Involvement of a tyrosine kinase pathway in the growth-promoting effects of angiotensin II on aortic smooth muscle cells.

Angiotensin II (AII) is a growth factor that stimulates protein synthesis and induces cellular hypertrophy in aortic smooth muscle cells (SMC). This trophic effect is mediated by the AT1 subtype of AII receptors. However, very little is known about the cellular signaling pathways involved in this response. In the present study, we examined the role of protein tyrosine phosphorylation in the growth-promoting effects of AII on rat aortic SMC. The addition of AII to quiescent aortic SMC induced tyrosine phosphorylation of multiple substrates, as revealed by antiphosphotyrosine immunoblotting. This response was blocked by preincubation with the AT1-selective antagonist losartan. To explore the functional role of this signaling pathway, we performed experiments with two mechanistically distinct tyrosine kinase inhibitors. Treatment of quiescent aortic SMC with genistein and herbimycin A abolished the stimulatory effect of AII on overall protein tyrosine phosphorylation. Similarly, the two inhibitors prevented AII-induced tyrosine phosphorylation of the cytoskeletal protein paxillin. Under the same conditions, incubation with genistein or herbimycin A did not interfere with AII binding to the AT1 receptor and did not significantly affect AII-stimulated inositol-1,4,5-trisphosphate production and Ca2+ mobilization. In parallel to their selective action on tyrosine phosphorylation, both genistein and herbimycin A completely inhibited AII-stimulated protein synthesis in a dose-dependent manner. In contrast, the two inhibitors were much less potent in preventing the trophic effect of phorbol-12-myristate 13-acetate in these cells. We further demonstrate that genistein and herbimycin A did not prevent mitogen-activated protein kinase activation and c-fos gene induction, which is consistent with the notion that these downstream effectors do not link AII-induced tyrosine phosphorylation to protein synthesis. These results provide evidence that tyrosine phosphorylation has a critical role in cellular hypertrophy and is involved in AII action in vascular SMC.

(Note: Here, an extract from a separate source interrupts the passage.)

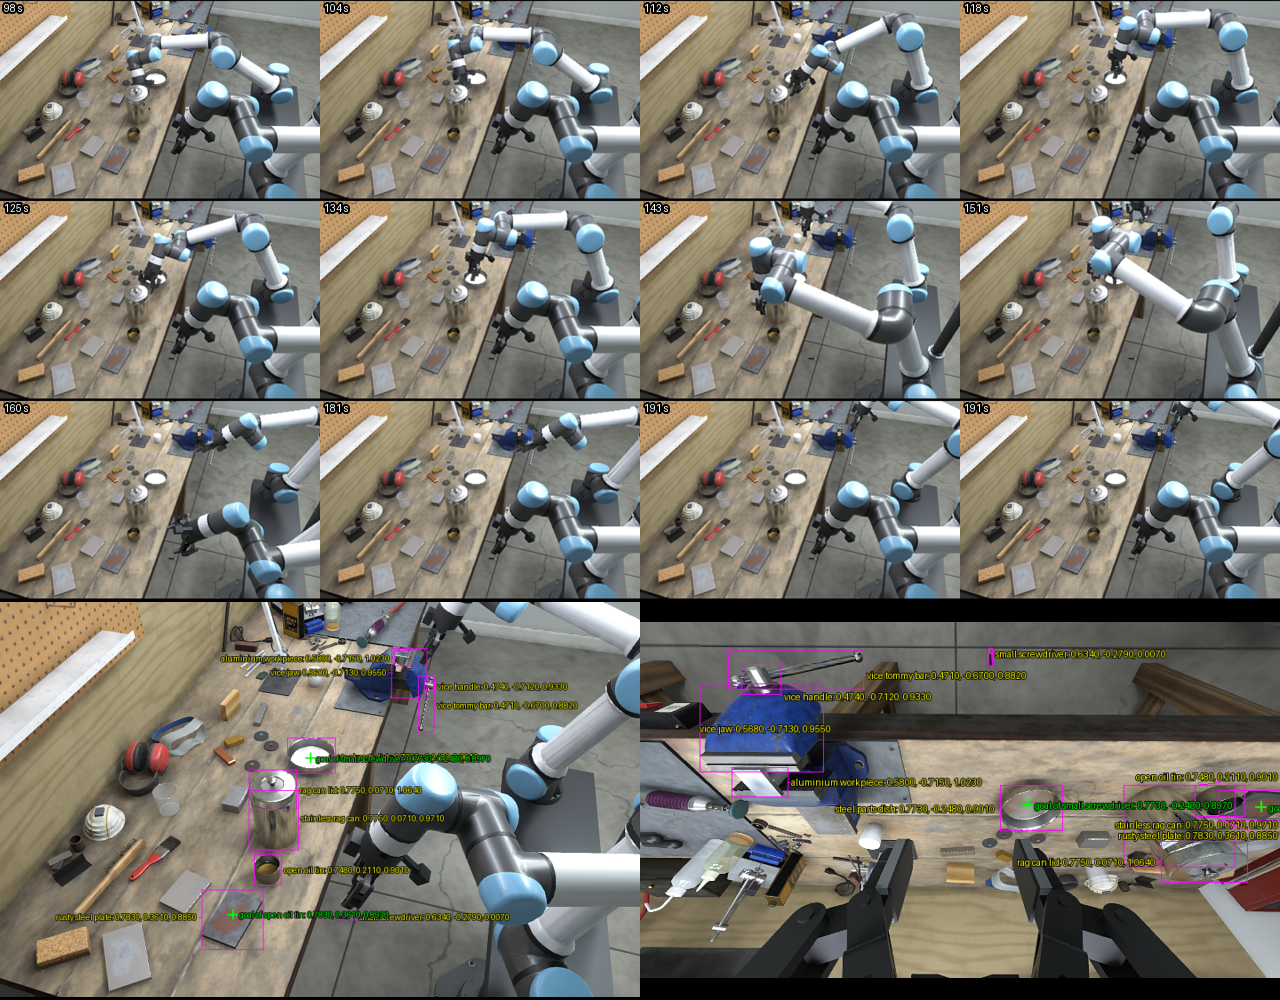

Role of p70 S6 protein kinase in angiotensin II-induced protein synthesis in vascular smooth muscle cells.

Angiotensin II (AII) is a growth factor which induces cellular hypertrophy in cultured vascular smooth muscle cells (SMC). To understand the molecular basis of this action, we have examined the role of the 70-kDa S6 kinases (p70S6K) in the hypertrophic response to AII in aortic SMC. AII potently stimulated the phosphotransferase activity of p70S6K, which reached a maximal value at 15 min and persisted for at least 4 h. This response was completely abolished when the cells were incubated in the presence of the AT1-selective receptor antagonist losartan. The enzymatic activation of p70S6K was associated with increased phosphorylation of the enzyme on serine and threonine residues. The immunosuppressant drug rapamycin was found to selectively inhibit the activation of p70S6K by AII, but not the activation of mitogen-activated protein kinase or the induction of c-fos mRNA expression. Treatment of aortic SMC with rapamycin also potently inhibited AII-stimulated protein synthesis with a half-maximal concentration similar to that required for inhibition of p70S6K. These results provide strong evidence that p70S6K plays a critical role in the signaling pathways by which AII induces hypertrophy of vascular SMC.